Baliosus vittaticollis

Scientific classification
- Kingdom: Animalia
- Phylum: Arthropoda
- Clade: Pancrustacea
- Class: Insecta
- Order: Coleoptera
- Suborder: Polyphaga
- Infraorder: Cucujiformia
- Family: Chrysomelidae
- Genus: Baliosus
- Species: B. vittaticollis
- Binomial name: Baliosus vittaticollis (Baly, 1885)
- Synonyms: Chalepus vittaticollis Baly, 1885;

= Baliosus vittaticollis =

- Genus: Baliosus
- Species: vittaticollis
- Authority: (Baly, 1885)
- Synonyms: Chalepus vittaticollis Baly, 1885

Species of beetle

Baliosus vittaticollis is a species of beetle of the family Chrysomelidae. It is found in Mexico.

==Description==
The head is smooth, the vertex and front impressed with a longitudinal groove. The antennae are scarcely longer than the head and thorax, thickened towards the apex, and the five outer joints forming a slender ill-defined club. The thorax is transverse, the sides angulate, straight and parallel from the base to the middle, then obliquely converging towards the apex, the anterior angle produced, acute. The upper surface is transversely convex, transversely depressed and excavated on the hinder disc, deeply foveolate-punctate.
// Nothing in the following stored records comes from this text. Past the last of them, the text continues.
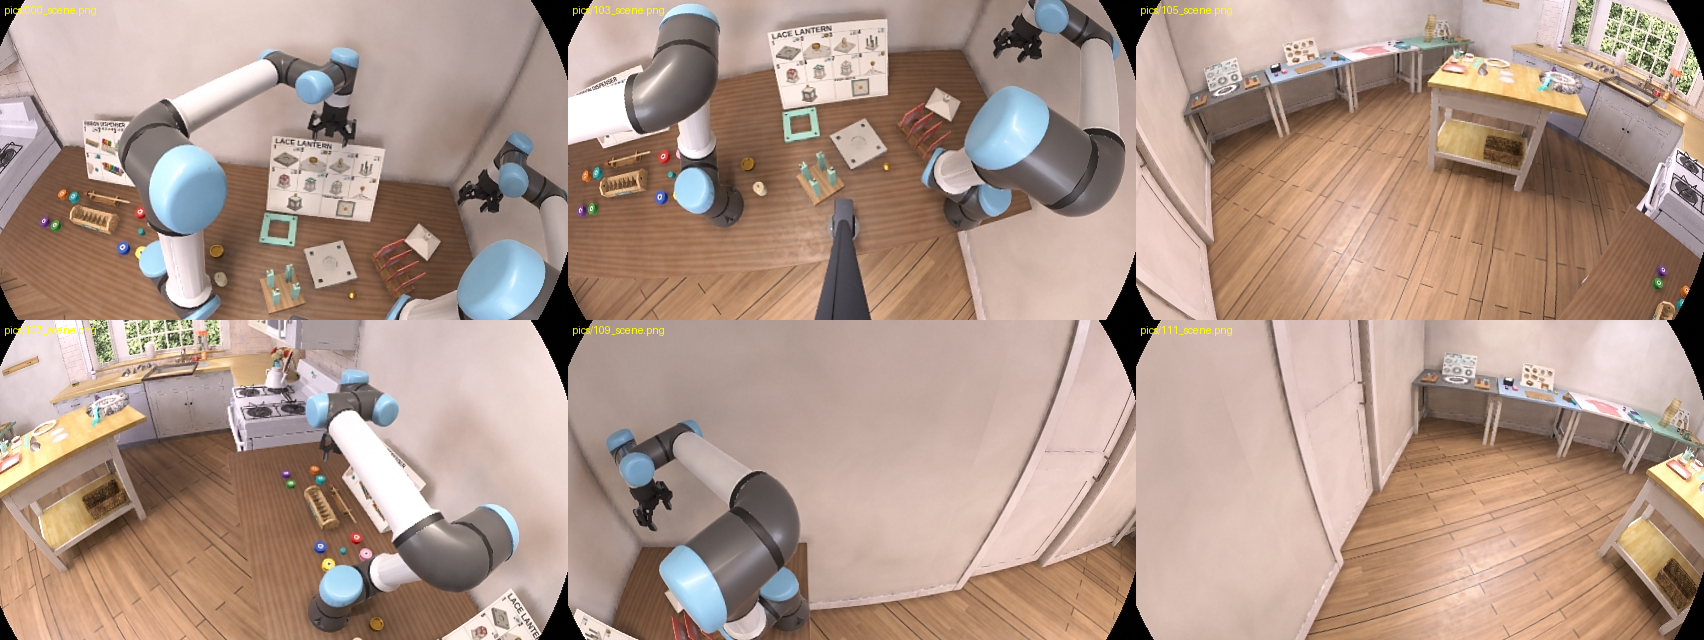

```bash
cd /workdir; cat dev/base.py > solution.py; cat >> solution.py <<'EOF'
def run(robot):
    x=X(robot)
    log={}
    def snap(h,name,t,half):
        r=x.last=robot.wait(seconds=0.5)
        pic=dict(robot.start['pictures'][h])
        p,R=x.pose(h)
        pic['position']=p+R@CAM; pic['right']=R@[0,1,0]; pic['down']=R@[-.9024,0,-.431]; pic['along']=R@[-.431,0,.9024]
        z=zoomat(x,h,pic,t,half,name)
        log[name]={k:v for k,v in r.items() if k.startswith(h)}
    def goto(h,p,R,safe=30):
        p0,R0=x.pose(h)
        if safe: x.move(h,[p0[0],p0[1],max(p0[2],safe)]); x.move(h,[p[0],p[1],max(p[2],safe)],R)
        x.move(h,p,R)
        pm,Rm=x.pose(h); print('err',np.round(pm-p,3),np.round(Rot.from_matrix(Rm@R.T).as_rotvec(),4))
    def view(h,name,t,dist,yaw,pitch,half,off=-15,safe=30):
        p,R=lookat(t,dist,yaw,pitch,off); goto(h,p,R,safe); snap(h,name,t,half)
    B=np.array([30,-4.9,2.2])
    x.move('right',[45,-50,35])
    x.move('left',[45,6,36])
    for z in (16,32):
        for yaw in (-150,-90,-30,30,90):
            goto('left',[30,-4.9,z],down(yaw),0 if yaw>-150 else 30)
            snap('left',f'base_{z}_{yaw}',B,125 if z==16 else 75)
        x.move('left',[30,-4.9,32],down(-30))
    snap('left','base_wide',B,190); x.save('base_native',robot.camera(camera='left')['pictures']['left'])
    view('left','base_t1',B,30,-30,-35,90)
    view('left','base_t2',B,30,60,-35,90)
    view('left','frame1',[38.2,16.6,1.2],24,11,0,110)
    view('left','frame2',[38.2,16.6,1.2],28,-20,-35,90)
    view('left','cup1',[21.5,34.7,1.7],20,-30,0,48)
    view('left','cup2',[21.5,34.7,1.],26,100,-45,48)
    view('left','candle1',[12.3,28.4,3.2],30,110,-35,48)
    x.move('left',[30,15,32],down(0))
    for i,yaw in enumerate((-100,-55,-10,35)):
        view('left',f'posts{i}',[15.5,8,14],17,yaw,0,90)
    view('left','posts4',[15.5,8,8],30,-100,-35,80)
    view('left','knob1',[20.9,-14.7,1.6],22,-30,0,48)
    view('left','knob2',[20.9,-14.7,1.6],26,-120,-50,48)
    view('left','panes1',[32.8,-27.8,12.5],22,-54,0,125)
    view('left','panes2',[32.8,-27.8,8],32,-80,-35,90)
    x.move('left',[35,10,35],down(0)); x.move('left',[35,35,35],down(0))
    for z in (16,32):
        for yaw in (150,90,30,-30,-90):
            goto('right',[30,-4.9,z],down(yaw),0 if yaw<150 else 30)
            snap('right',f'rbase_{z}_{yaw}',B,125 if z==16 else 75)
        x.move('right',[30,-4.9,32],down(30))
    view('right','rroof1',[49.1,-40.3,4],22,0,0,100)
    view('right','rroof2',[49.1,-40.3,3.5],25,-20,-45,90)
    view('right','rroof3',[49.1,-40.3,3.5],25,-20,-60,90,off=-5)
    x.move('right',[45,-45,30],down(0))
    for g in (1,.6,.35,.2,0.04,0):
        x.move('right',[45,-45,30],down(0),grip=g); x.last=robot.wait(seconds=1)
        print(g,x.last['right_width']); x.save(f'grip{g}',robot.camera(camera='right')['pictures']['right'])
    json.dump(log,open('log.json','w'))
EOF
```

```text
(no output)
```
The lateral margin, together with two discoidal vittae (the latter confluent at the base) are blackish-piceous. The elytra are broader than the thorax, oblong, gradually but slightly dilated from the base towards the apex, the latter obtuse. The outer margin is distinctly but finely serrulate. Each elytron has ten, on the anterior disc with nine, rows of punctures, the second, fourth, sixth (at base and apex), and the eighth interspaces costate. The humeral callus is laterally produced, obtuse.